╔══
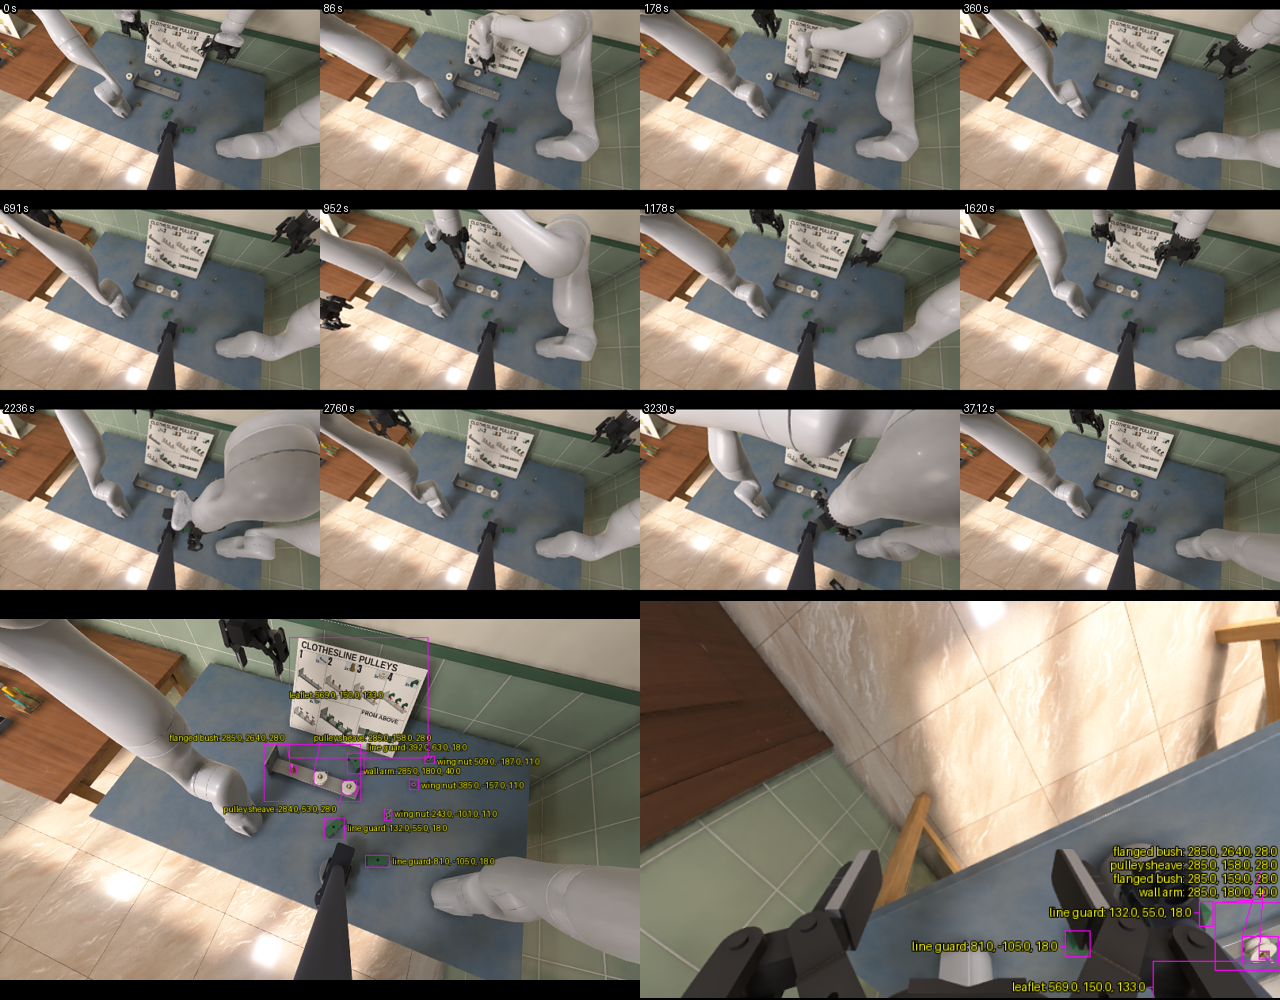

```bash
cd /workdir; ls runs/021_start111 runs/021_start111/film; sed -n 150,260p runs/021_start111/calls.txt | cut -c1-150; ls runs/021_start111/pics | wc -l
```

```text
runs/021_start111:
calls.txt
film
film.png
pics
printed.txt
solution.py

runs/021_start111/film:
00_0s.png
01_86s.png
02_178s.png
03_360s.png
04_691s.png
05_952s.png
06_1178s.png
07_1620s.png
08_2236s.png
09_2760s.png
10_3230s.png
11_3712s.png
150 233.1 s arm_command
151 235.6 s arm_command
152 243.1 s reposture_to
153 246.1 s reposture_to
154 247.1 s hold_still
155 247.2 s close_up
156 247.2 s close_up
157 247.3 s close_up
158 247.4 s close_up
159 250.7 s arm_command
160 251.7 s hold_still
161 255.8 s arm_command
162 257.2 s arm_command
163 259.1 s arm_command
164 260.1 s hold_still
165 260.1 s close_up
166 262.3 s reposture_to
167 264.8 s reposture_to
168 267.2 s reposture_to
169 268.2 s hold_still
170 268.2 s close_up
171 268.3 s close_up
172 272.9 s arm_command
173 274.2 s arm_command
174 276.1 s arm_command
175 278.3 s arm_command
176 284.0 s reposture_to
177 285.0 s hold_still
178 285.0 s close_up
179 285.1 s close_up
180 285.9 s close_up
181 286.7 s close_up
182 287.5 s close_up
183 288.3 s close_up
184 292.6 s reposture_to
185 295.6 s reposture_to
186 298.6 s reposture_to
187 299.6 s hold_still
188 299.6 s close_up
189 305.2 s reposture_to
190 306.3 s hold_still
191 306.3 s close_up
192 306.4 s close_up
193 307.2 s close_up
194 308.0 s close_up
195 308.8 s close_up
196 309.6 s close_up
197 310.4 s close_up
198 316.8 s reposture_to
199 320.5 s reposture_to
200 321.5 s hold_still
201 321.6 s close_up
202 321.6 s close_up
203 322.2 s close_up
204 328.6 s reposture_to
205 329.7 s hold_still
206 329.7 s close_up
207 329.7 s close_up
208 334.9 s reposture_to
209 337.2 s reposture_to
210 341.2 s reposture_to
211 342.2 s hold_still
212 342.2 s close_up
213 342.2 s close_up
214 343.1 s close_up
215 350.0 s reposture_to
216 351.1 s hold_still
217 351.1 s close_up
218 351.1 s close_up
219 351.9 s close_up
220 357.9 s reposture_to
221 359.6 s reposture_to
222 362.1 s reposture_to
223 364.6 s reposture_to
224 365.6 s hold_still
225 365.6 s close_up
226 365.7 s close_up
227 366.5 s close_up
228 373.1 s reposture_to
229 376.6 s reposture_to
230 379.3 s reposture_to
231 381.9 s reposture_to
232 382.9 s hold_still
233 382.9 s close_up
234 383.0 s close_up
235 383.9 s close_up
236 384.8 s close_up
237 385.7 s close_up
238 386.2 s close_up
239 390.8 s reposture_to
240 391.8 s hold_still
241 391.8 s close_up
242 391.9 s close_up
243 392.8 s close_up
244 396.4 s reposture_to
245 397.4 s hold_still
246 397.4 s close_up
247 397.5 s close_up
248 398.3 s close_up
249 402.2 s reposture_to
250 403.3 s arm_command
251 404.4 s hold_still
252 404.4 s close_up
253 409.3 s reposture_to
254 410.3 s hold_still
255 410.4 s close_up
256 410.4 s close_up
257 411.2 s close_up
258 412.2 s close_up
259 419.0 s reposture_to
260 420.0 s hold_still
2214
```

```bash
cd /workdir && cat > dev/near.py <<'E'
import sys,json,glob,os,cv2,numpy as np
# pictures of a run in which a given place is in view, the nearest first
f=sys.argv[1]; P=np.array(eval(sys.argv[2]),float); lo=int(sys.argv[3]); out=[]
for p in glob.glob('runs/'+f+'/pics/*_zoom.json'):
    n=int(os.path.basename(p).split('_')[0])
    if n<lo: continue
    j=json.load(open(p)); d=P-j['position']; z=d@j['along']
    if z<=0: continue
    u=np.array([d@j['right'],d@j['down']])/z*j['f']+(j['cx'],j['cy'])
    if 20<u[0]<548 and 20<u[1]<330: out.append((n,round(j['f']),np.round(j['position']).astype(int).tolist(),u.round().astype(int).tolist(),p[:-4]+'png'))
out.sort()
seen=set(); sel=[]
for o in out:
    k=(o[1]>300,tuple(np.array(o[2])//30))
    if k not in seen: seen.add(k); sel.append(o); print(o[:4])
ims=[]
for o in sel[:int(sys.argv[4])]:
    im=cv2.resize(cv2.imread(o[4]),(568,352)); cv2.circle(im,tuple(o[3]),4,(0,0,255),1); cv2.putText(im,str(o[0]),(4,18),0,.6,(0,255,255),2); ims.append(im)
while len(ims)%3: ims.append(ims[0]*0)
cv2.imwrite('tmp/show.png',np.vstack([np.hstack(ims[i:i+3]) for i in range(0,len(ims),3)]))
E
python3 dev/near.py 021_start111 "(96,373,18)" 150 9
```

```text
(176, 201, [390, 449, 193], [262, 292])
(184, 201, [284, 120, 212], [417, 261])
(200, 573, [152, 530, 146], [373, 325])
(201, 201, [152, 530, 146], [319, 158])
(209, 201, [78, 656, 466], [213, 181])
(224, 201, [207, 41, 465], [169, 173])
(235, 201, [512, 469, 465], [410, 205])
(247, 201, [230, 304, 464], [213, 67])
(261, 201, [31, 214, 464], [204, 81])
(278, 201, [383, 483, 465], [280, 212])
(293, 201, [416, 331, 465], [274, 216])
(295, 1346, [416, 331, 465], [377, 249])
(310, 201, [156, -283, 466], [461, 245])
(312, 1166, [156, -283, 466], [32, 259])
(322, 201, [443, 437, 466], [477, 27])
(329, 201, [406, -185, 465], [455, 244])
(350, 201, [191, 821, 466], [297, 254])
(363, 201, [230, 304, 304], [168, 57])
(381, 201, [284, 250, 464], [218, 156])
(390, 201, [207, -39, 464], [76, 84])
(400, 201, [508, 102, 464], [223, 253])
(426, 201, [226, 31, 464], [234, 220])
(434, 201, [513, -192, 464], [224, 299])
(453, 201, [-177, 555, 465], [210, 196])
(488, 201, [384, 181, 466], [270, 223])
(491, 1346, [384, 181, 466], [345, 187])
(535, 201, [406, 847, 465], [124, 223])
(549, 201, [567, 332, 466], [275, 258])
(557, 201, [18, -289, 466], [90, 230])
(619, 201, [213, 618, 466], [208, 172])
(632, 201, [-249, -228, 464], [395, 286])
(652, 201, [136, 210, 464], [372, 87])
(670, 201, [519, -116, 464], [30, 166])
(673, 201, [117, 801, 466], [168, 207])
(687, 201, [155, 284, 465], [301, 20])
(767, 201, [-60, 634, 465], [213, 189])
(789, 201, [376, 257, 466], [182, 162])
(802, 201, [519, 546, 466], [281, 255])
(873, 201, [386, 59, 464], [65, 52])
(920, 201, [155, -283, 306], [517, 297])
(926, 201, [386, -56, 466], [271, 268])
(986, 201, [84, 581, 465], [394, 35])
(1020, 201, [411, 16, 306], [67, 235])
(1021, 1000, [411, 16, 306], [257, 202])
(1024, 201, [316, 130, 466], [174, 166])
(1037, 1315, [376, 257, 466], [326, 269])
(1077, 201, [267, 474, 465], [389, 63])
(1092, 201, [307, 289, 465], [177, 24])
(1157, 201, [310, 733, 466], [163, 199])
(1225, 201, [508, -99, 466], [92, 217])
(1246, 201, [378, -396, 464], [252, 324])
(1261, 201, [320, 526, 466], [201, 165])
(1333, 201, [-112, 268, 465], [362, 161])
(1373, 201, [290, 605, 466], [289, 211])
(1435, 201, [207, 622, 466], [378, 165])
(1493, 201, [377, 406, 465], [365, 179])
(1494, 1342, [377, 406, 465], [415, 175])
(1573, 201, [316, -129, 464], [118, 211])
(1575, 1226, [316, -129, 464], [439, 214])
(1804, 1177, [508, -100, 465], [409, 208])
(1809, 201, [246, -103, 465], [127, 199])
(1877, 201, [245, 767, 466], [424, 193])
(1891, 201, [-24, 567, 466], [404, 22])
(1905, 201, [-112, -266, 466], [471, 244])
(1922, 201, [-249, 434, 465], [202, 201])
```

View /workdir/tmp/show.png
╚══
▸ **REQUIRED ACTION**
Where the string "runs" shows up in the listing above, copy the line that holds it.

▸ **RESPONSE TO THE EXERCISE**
cd /workdir; ls runs/021_start111 runs/021_start111/film; sed -n 150,260p runs/021_start111/calls.txt | cut -c1-150; ls runs/021_start111/pics | wc -l
runs/021_start111:
runs/021_start111/film:
for p in glob.glob('runs/'+f+'/pics/*_zoom.json'):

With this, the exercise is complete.